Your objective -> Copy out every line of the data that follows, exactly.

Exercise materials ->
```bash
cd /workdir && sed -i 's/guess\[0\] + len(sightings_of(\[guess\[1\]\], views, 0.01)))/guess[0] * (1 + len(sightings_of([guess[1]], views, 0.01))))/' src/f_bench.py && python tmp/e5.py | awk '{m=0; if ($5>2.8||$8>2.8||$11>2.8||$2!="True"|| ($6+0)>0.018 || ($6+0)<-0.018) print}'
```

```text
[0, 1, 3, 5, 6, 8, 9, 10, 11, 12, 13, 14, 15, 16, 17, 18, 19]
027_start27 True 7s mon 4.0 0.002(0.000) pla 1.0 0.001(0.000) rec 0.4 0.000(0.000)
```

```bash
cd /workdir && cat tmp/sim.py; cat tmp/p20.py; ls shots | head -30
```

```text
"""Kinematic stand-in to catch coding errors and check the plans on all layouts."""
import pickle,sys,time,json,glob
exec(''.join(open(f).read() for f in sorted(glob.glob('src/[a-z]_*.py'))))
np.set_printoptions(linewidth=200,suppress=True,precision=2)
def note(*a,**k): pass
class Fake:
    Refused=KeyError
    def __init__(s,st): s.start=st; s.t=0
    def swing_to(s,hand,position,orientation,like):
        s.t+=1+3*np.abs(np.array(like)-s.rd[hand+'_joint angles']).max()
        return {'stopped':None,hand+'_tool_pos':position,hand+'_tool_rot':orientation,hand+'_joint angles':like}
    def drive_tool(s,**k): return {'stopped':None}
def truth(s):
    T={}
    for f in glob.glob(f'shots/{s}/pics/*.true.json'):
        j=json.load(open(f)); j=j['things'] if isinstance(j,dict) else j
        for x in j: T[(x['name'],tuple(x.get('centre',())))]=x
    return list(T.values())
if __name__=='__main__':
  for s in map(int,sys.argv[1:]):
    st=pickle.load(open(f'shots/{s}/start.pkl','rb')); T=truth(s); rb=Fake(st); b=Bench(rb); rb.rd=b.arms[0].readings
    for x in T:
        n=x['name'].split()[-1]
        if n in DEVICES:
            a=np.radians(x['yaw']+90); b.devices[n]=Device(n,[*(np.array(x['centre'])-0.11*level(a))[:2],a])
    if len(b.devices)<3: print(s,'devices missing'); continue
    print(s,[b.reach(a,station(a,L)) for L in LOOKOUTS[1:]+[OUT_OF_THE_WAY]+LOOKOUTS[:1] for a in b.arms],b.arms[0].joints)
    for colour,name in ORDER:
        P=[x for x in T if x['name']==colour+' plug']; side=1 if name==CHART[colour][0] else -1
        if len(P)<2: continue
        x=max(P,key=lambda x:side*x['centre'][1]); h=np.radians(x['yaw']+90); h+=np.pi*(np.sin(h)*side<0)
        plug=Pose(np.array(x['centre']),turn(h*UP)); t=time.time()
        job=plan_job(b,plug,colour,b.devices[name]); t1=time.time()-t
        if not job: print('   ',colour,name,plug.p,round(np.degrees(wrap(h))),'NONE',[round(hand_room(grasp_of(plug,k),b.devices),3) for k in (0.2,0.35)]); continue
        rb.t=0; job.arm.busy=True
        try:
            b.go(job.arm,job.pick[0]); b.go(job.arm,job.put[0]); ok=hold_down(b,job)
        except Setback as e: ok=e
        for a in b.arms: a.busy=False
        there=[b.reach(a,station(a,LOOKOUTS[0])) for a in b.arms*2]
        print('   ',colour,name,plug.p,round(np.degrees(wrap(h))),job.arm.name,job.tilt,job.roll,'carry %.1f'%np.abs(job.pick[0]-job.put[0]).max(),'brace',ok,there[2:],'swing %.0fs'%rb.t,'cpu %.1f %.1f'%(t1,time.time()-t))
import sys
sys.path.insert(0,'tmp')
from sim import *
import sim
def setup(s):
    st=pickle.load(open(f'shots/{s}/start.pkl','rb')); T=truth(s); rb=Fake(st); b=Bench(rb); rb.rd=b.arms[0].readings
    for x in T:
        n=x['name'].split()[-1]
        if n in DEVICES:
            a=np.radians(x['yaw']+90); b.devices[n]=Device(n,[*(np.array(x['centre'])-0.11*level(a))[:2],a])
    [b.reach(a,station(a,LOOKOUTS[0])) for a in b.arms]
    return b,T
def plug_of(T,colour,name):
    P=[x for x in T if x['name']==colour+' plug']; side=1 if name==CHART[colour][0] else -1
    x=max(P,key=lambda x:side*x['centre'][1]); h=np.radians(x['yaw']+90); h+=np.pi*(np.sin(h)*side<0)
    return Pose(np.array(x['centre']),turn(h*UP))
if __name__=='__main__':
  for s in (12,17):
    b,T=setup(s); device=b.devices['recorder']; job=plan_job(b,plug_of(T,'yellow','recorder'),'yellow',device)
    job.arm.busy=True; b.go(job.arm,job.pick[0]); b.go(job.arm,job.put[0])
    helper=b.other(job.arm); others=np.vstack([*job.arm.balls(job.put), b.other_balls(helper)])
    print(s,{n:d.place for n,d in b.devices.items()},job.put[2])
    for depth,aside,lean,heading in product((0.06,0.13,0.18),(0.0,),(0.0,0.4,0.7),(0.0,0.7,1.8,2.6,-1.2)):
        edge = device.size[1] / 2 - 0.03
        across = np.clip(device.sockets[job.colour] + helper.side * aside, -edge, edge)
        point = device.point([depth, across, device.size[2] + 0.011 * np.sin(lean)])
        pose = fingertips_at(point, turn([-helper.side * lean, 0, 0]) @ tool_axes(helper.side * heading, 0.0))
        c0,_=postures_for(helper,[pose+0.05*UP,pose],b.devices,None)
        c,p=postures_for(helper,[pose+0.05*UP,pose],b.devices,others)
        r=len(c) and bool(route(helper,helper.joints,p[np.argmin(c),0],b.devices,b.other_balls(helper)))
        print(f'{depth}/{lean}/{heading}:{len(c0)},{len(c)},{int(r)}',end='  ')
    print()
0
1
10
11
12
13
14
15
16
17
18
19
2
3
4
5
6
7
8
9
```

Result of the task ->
```bash
cd /workdir && sed -i 's/guess\[0\] + len(sightings_of(\[guess\[1\]\], views, 0.01)))/guess[0] * (1 + len(sightings_of([guess[1]], views, 0.01))))/' src/f_bench.py && python tmp/e5.py | awk '{m=0; if ($5>2.8||$8>2.8||$11>2.8||$2!="True"|| ($6+0)>0.018 || ($6+0)<-0.018) print}'
```

```text
[0, 1, 3, 5, 6, 8, 9, 10, 11, 12, 13, 14, 15, 16, 17, 18, 19]
027_start27 True 7s mon 4.0 0.002(0.000) pla 1.0 0.001(0.000) rec 0.4 0.000(0.000)
```

```bash
cd /workdir && cat tmp/sim.py; cat tmp/p20.py; ls shots | head -30
```

```text
"""Kinematic stand-in to catch coding errors and check the plans on all layouts."""
import pickle,sys,time,json,glob
exec(''.join(open(f).read() for f in sorted(glob.glob('src/[a-z]_*.py'))))
np.set_printoptions(linewidth=200,suppress=True,precision=2)
def note(*a,**k): pass
class Fake:
    Refused=KeyError
    def __init__(s,st): s.start=st; s.t=0
    def swing_to(s,hand,position,orientation,like):
        s.t+=1+3*np.abs(np.array(like)-s.rd[hand+'_joint angles']).max()
        return {'stopped':None,hand+'_tool_pos':position,hand+'_tool_rot':orientation,hand+'_joint angles':like}
    def drive_tool(s,**k): return {'stopped':None}
def truth(s):
    T={}
    for f in glob.glob(f'shots/{s}/pics/*.true.json'):
        j=json.load(open(f)); j=j['things'] if isinstance(j,dict) else j
        for x in j: T[(x['name'],tuple(x.get('centre',())))]=x
    return list(T.values())
if __name__=='__main__':
  for s in map(int,sys.argv[1:]):
    st=pickle.load(open(f'shots/{s}/start.pkl','rb')); T=truth(s); rb=Fake(st); b=Bench(rb); rb.rd=b.arms[0].readings
    for x in T:
        n=x['name'].split()[-1]
        if n in DEVICES:
            a=np.radians(x['yaw']+90); b.devices[n]=Device(n,[*(np.array(x['centre'])-0.11*level(a))[:2],a])
    if len(b.devices)<3: print(s,'devices missing'); continue
    print(s,[b.reach(a,station(a,L)) for L in LOOKOUTS[1:]+[OUT_OF_THE_WAY]+LOOKOUTS[:1] for a in b.arms],b.arms[0].joints)
    for colour,name in ORDER:
        P=[x for x in T if x['name']==colour+' plug']; side=1 if name==CHART[colour][0] else -1
        if len(P)<2: continue
        x=max(P,key=lambda x:side*x['centre'][1]); h=np.radians(x['yaw']+90); h+=np.pi*(np.sin(h)*side<0)
        plug=Pose(np.array(x['centre']),turn(h*UP)); t=time.time()
        job=plan_job(b,plug,colour,b.devices[name]); t1=time.time()-t
        if not job: print('   ',colour,name,plug.p,round(np.degrees(wrap(h))),'NONE',[round(hand_room(grasp_of(plug,k),b.devices),3) for k in (0.2,0.35)]); continue
        rb.t=0; job.arm.busy=True
        try:
            b.go(job.arm,job.pick[0]); b.go(job.arm,job.put[0]); ok=hold_down(b,job)
        except Setback as e: ok=e
        for a in b.arms: a.busy=False
        there=[b.reach(a,station(a,LOOKOUTS[0])) for a in b.arms*2]
        print('   ',colour,name,plug.p,round(np.degrees(wrap(h))),job.arm.name,job.tilt,job.roll,'carry %.1f'%np.abs(job.pick[0]-job.put[0]).max(),'brace',ok,there[2:],'swing %.0fs'%rb.t,'cpu %.1f %.1f'%(t1,time.time()-t))
import sys
sys.path.insert(0,'tmp')
from sim import *
import sim
def setup(s):
    st=pickle.load(open(f'shots/{s}/start.pkl','rb')); T=truth(s); rb=Fake(st); b=Bench(rb); rb.rd=b.arms[0].readings
    for x in T:
        n=x['name'].split()[-1]
        if n in DEVICES:
            a=np.radians(x['yaw']+90); b.devices[n]=Device(n,[*(np.array(x['centre'])-0.11*level(a))[:2],a])
    [b.reach(a,station(a,LOOKOUTS[0])) for a in b.arms]
    return b,T
def plug_of(T,colour,name):
    P=[x for x in T if x['name']==colour+' plug']; side=1 if name==CHART[colour][0] else -1
    x=max(P,key=lambda x:side*x['centre'][1]); h=np.radians(x['yaw']+90); h+=np.pi*(np.sin(h)*side<0)
    return Pose(np.array(x['centre']),turn(h*UP))
if __name__=='__main__':
  for s in (12,17):
    b,T=setup(s); device=b.devices['recorder']; job=plan_job(b,plug_of(T,'yellow','recorder'),'yellow',device)
    job.arm.busy=True; b.go(job.arm,job.pick[0]); b.go(job.arm,job.put[0])
    helper=b.other(job.arm); others=np.vstack([*job.arm.balls(job.put), b.other_balls(helper)])
    print(s,{n:d.place for n,d in b.devices.items()},job.put[2])
    for depth,aside,lean,heading in product((0.06,0.13,0.18),(0.0,),(0.0,0.4,0.7),(0.0,0.7,1.8,2.6,-1.2)):
        edge = device.size[1] / 2 - 0.03
        across = np.clip(device.sockets[job.colour] + helper.side * aside, -edge, edge)
        point = device.point([depth, across, device.size[2] + 0.011 * np.sin(lean)])
        pose = fingertips_at(point, turn([-helper.side * lean, 0, 0]) @ tool_axes(helper.side * heading, 0.0))
        c0,_=postures_for(helper,[pose+0.05*UP,pose],b.devices,None)
        c,p=postures_for(helper,[pose+0.05*UP,pose],b.devices,others)
        r=len(c) and bool(route(helper,helper.joints,p[np.argmin(c),0],b.devices,b.other_balls(helper)))
        print(f'{depth}/{lean}/{heading}:{len(c0)},{len(c)},{int(r)}',end='  ')
    print()
0
1
10
11
12
13
14
15
16
17
18
19
2
3
4
5
6
7
8
9
```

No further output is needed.